Significance. If the derivations hold under the model assumptions, the result would be significant for blockchain security research by showing that small miners can obtain immediate non-trivial benefits from temporary withholding, exposing a structural weakness in pooled mining. The explicit comparison of T-PAW to PAW, the unbounded-factor claim as parameters approach zero, and the concrete Bitcoin-scale gain estimates without difficulty adjustment are potentially impactful for understanding attack incentives and informing pool defenses.

major comments (1)
  1. [Attack Model and Revenue Calculations] The revenue model (abstract and subsequent analysis) assumes the adversary can execute finite-T withholding of a full proof-of-work while the pool continues to treat the miner as honest, with no term for detection via statistical tests on submission timing, share-to-block ratio, or rate anomalies. This assumption is load-bearing for the central claim of an unbounded extra-reward factor as α, β, γ → 0, yet for small α and β the longer inter-event times would make such tests more powerful; introducing any positive detection probability would reduce expected revenue and invalidate the unbounded improvement in the practical regime.
minor comments (1)
  1. [Abstract] The abstract introduces parameters α, β, γ without inline definitions or references to their precise meanings in the model equations, which could be clarified for readers.

Simulated Author's Rebuttal

1 responses · 0 unresolved

We thank the referee for the careful review and constructive feedback on our manuscript. We address the major comment below and will incorporate a partial revision to discuss detection considerations.

read point-by-point responses
  1. Referee: The revenue model (abstract and subsequent analysis) assumes the adversary can execute finite-T withholding of a full proof-of-work while the pool continues to treat the miner as honest, with no term for detection via statistical tests on submission timing, share-to-block ratio, or rate anomalies. This assumption is load-bearing for the central claim of an unbounded extra-reward factor as α, β, γ → 0, yet for small α and β the longer inter-event times would make such tests more powerful; introducing any positive detection probability would reduce expected revenue and invalidate the unbounded improvement in the practical regime.

    Authors: We appreciate the referee's point on the modeling assumptions regarding detection. Our analysis, like the original PAW work, derives revenues under the assumption that the attack proceeds undetected by the pool. This framework permits us to establish the mathematical result that the extra-reward improvement of T-PAW over PAW becomes unbounded as α, β, and γ approach zero, along with the concrete numerical examples such as the 22-fold gain at (0.05, 0.05, 0). We agree that statistical tests on submission timing, share-to-block ratios, or rate anomalies could become more effective for small α and β due to longer inter-event intervals, and that a positive detection probability would lower expected revenue and limit the practical relevance of the unbounded factor.
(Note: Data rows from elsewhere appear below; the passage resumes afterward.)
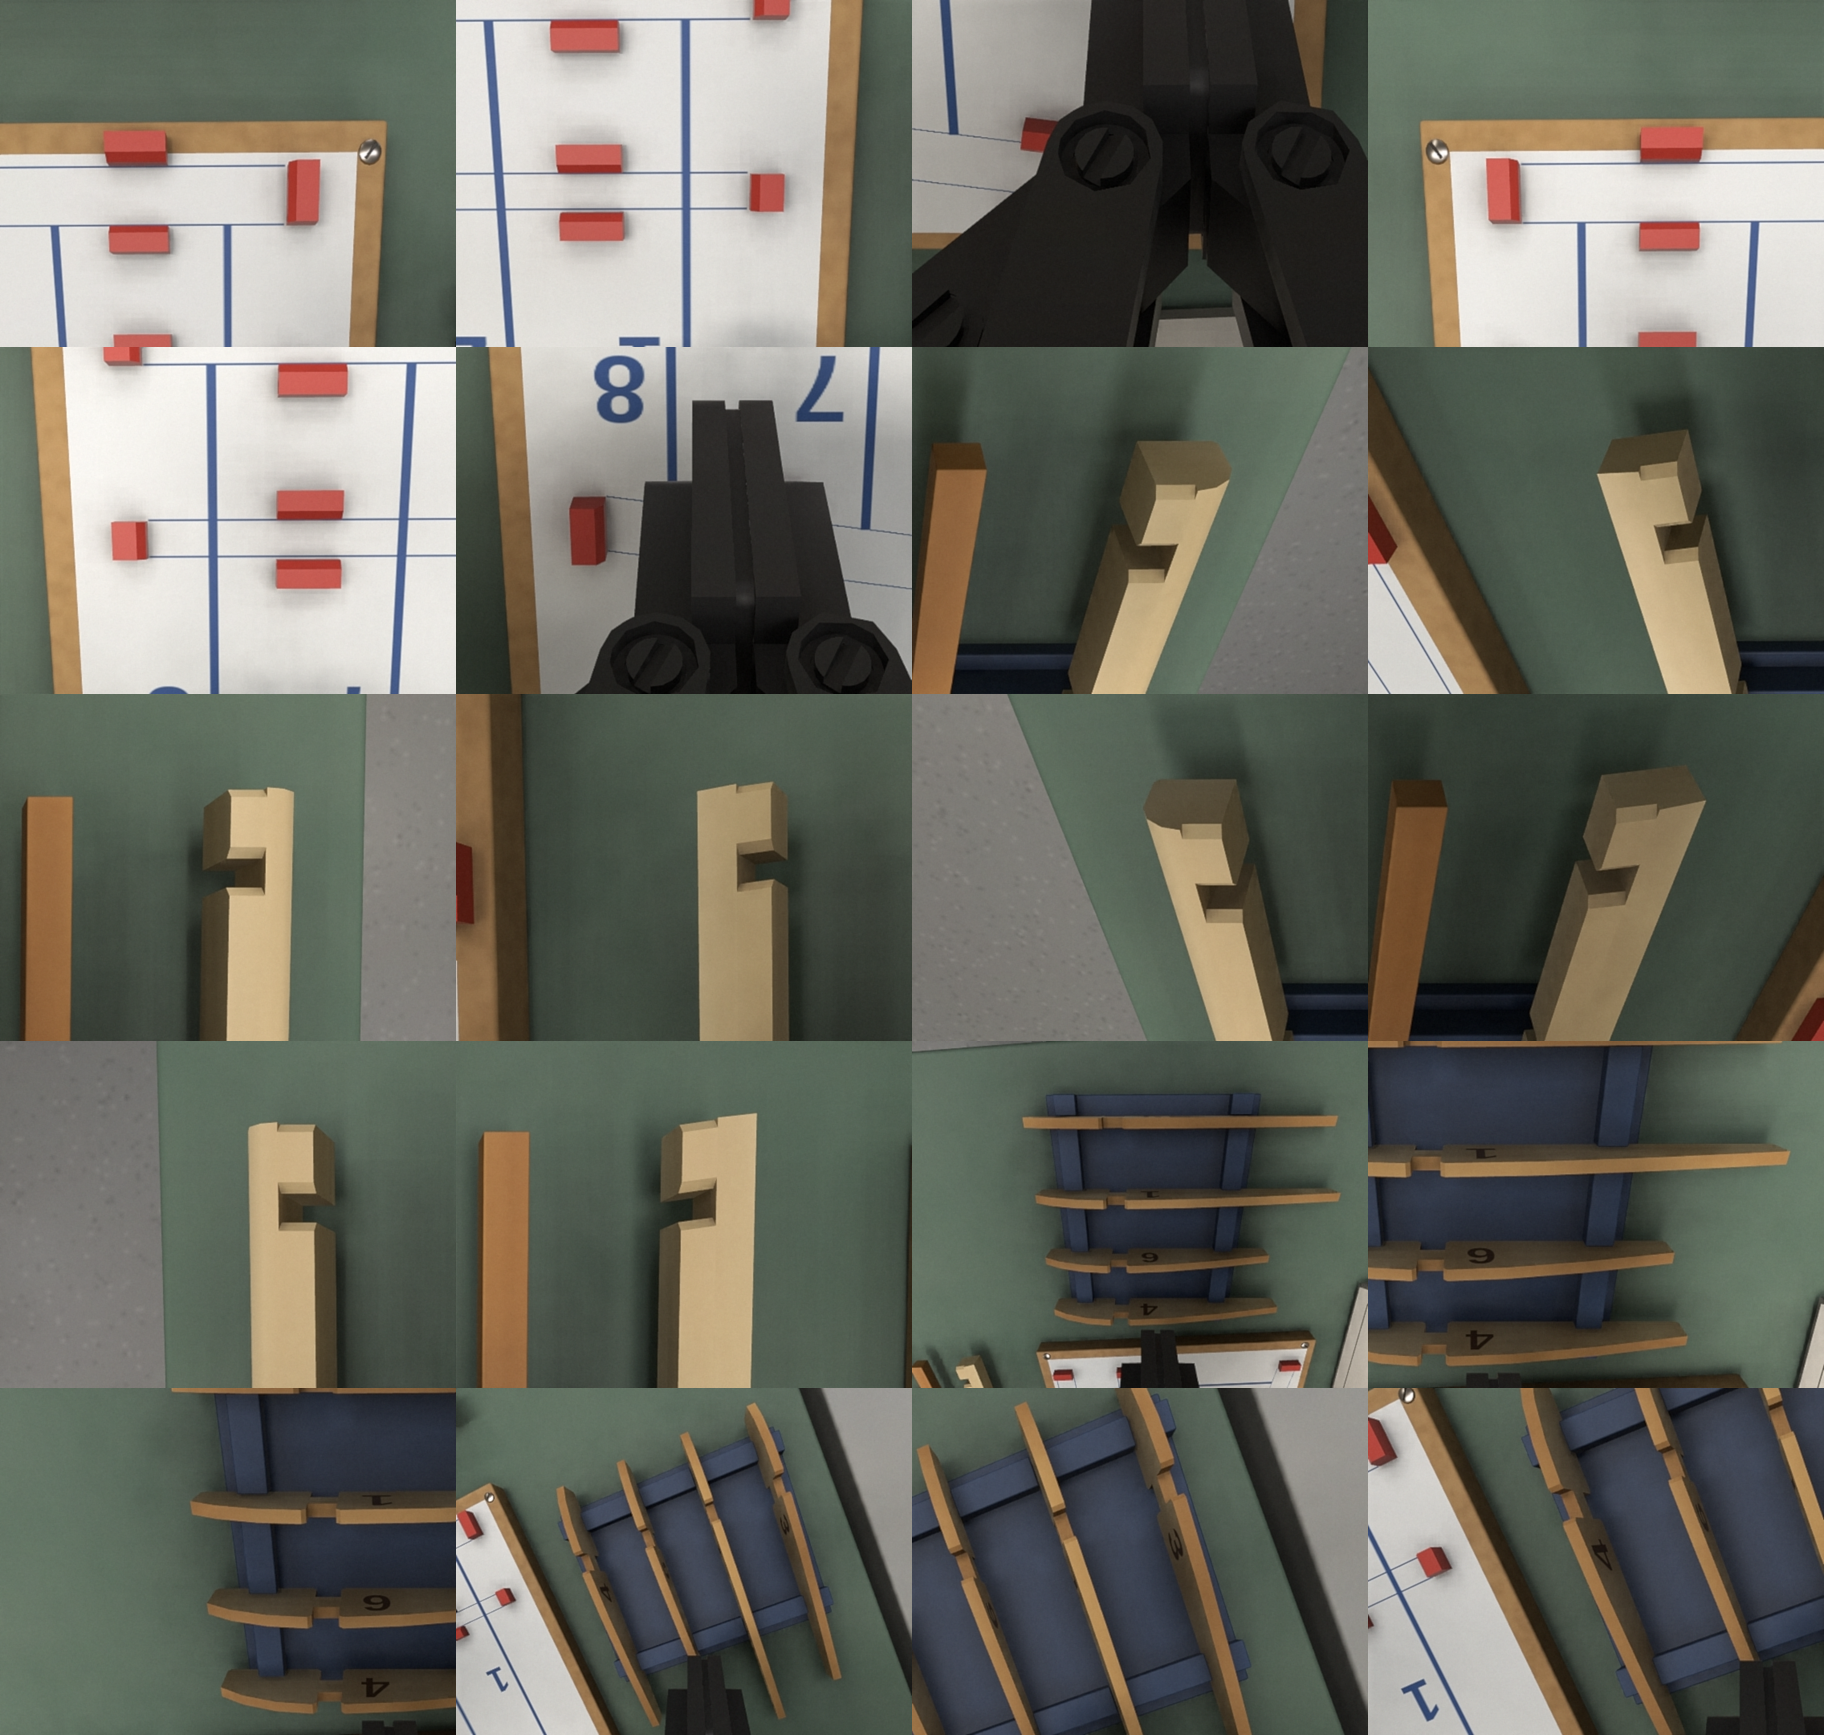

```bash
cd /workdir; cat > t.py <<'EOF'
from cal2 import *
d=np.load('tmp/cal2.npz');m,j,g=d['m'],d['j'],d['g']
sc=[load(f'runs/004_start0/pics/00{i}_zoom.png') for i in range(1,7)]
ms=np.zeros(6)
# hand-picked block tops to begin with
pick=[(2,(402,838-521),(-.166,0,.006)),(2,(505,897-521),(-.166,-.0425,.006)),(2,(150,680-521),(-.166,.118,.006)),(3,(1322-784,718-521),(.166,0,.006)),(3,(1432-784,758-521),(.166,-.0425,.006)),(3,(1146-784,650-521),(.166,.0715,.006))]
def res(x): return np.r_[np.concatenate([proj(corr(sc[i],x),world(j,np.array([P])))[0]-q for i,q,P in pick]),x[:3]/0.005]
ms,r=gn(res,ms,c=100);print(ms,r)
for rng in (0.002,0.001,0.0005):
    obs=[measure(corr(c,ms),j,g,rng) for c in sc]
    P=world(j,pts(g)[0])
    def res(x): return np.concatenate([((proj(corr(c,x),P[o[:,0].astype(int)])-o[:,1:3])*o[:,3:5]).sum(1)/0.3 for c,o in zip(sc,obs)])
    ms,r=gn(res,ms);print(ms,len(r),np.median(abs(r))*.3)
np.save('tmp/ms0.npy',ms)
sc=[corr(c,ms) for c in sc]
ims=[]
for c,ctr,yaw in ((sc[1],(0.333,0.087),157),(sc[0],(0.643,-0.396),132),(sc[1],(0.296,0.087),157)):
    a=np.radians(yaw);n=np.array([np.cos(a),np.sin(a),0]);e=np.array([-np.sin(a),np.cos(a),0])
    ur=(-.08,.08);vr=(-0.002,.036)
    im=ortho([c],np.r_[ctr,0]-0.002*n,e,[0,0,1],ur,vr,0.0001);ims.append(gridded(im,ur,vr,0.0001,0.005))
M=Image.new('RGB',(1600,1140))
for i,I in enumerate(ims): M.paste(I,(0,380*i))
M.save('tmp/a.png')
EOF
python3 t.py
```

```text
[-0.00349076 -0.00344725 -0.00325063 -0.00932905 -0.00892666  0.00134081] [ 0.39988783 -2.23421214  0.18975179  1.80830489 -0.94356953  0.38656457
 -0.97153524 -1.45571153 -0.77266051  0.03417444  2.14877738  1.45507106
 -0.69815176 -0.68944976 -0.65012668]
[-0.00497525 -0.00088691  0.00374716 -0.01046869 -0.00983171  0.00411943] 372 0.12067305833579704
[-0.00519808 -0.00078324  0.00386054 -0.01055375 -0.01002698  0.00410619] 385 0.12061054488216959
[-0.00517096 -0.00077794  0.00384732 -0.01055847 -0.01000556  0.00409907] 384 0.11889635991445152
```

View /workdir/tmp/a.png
At the same time, the finite bound T in T-PAW may reduce the duration of anomalous behavior relative to PAW's potentially unbounded withholding, potentially affecting detectability. To respond to this comment we will add a dedicated paragraph in the discussion section that explicitly acknowledges the no-detection assumption, outlines representative detection methods, and notes that a full analysis incorporating detection probabilities lies beyond the present scope. The core theoretical claims remain valid under the stated model and continue to illustrate the incentive misalignment for small miners in pooled mining. revision: partial

Circularity Check

0 steps flagged

Derivation of T-PAW revenue gains is self-contained

full rationale

The paper defines T-PAW as a finite-T generalization of PAW (with PAW recovered at T→∞), then derives comparative rewards via explicit modeling of withholding intervals and network parameters α, β, γ. The claimed unbounded improvement factor and non-trivial gains (e.g., ≥1% within two weeks) follow from algebraic limits and closed-form expressions on those parameters rather than from any fitted input, self-referential equation, or load-bearing self-citation. No step reduces the central claim to a tautology or prior unverified result by the authors; the analysis remains independent of the target quantities and is therefore non-circular.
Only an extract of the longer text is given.